In the Supervisory Board of Wintershall Dea, Hans-Ulrich Engel and Lord Browne of Madingley will be rotating non-executive Chairmen. The role will be held by Hans-Ulrich Engel for the first fifteen months.
BASF’s participating interest in Wintershall Dea will be reported in the consolidated financial statements of the BASF Group according to the equity method as of May 1, 2019, with an initial valuation at fair value. The gain from the transition from full consolidation to the equity method will be shown in income after taxes from discontinued operations for the second quarter of 2019. As of May 1, 2019, BASF will report its share of Wintershall Dea’s net income in EBIT before special items and EBIT of the BASF Group, reported under Other.

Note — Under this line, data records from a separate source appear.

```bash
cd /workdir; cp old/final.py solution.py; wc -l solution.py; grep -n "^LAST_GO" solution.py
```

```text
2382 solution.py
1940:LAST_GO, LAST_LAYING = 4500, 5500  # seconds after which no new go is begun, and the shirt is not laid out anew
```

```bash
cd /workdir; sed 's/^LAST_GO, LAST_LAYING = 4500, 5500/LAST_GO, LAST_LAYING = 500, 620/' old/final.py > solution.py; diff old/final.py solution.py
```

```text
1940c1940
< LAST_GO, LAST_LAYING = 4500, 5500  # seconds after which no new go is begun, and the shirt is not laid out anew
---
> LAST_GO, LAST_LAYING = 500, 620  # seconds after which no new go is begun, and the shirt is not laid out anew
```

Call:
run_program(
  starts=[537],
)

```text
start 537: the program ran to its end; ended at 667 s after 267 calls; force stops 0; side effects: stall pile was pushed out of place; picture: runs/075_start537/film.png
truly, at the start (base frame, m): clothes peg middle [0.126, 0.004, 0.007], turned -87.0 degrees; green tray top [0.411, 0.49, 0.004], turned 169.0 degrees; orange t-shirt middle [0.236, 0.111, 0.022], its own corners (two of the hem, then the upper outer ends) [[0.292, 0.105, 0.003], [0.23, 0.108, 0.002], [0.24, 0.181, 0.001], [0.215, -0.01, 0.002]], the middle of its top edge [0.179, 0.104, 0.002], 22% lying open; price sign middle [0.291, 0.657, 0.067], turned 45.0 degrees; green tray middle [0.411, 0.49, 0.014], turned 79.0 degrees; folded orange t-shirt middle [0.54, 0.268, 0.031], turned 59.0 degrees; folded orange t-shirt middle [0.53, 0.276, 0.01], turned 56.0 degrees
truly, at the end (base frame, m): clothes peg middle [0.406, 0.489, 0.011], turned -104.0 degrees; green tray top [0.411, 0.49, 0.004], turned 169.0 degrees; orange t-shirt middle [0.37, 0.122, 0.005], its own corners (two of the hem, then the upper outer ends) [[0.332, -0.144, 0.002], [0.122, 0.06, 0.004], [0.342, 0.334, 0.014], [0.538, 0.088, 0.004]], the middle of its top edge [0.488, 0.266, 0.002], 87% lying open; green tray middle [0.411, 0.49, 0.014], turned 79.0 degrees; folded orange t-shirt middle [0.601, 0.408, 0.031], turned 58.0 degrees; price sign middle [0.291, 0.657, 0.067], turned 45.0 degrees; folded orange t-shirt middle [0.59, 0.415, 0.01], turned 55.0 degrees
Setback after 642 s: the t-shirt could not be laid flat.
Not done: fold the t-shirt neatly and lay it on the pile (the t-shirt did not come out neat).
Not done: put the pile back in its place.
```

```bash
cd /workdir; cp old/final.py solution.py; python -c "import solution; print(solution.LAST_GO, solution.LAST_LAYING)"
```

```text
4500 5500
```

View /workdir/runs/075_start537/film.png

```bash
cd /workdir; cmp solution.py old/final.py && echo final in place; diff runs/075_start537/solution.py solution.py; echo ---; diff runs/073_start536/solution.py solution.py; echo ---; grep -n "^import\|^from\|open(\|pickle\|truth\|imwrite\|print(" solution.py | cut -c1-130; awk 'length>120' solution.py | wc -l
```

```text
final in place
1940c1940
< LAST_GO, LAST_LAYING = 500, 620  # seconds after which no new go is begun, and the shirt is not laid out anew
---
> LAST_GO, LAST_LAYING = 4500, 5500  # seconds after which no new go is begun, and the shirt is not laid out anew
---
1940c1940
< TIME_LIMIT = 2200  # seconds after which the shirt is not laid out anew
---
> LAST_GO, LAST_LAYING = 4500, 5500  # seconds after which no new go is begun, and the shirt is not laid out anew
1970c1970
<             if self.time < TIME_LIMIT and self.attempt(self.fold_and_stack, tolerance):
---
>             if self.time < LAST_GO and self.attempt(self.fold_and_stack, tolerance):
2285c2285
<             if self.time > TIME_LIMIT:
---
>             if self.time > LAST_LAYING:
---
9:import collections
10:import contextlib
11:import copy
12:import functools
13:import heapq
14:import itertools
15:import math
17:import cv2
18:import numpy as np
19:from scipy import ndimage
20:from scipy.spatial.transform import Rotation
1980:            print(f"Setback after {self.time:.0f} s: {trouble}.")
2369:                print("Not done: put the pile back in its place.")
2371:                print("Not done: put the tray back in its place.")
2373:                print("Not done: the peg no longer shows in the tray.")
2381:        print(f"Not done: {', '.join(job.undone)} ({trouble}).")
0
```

During the period between signing of the business combination agreement in September 2018 and the closing of the merger, the oil and gas business of BASF was classified as discontinued operation. Sales and earnings of the oil and gas business were no longer included in BASF Group’s reporting – retroactively as of Jan. 1, 2018 and with the prior-year figures restated. Earnings were presented in BASF’s statement of income in the line “income after taxes from discontinued operations.”